When I was a teenager I once found myself in a horrible situation, I learned in that very moment that fear is the most powerful human emotion in existence. I didn’t know at that time, but I had no idea what fear was until I was faced with my child being diagnosed with NF. I fight every minute of every day not to succumb to that fear. I have to remind myself repeatedly that this is no time to fall apart, my child needs me to fight for him. He needs me to be involved in these programs and do everything in my power to add funding to this research. It’s his only hope. By being involved in these programs, an added bonus is he is no longer only an NF patient and sufferer. He is an NF Hero.

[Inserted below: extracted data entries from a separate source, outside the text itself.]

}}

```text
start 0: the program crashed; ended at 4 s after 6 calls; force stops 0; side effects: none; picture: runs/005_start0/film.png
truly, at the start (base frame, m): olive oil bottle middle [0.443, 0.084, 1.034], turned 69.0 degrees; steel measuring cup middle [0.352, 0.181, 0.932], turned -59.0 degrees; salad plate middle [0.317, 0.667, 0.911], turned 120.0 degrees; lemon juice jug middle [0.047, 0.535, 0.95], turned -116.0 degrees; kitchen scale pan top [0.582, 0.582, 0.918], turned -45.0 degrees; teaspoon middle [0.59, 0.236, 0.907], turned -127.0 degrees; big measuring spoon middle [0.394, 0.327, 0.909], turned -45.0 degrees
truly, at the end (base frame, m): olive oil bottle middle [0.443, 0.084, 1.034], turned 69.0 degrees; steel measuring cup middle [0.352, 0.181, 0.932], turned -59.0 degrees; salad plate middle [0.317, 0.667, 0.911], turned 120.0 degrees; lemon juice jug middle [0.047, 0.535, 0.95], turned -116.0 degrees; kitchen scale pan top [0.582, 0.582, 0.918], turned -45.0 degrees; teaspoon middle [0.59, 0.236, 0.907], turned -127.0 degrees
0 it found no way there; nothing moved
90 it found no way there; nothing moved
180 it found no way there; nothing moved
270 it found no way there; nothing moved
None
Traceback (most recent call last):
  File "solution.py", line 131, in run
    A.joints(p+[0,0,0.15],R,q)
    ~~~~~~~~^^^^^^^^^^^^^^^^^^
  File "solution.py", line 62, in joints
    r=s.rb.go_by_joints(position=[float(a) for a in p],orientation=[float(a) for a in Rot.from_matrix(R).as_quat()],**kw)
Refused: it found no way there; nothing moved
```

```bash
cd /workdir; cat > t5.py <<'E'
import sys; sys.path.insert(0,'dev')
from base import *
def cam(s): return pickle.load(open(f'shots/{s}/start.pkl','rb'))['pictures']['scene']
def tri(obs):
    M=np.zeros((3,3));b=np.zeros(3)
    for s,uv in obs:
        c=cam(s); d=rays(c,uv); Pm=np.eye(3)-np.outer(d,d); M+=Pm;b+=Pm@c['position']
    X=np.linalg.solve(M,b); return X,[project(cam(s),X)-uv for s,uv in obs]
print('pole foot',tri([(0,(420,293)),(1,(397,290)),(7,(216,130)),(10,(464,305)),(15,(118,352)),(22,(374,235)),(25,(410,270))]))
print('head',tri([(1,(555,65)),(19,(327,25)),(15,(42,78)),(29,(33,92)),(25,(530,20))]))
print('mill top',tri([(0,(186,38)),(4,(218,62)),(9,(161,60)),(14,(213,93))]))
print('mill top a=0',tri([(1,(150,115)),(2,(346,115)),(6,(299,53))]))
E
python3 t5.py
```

He will not only remember his childhood spent in a hospital or on constant pain medication – he’ll remember the amazing feeling of being the star at the Daytona International Speedway, sitting high upon a driver’s shoulders. Like we were all just there for him, acknowledging his brave battle.


My apologies if my thoughts are scattered at times, navigating the war with NF is sometimes a very tricky maze. Many times when we hit a wall in front of us, we have to double back and try another way to either convey our message or find the right path towards our end goal; ending Neurofibromatosis through research.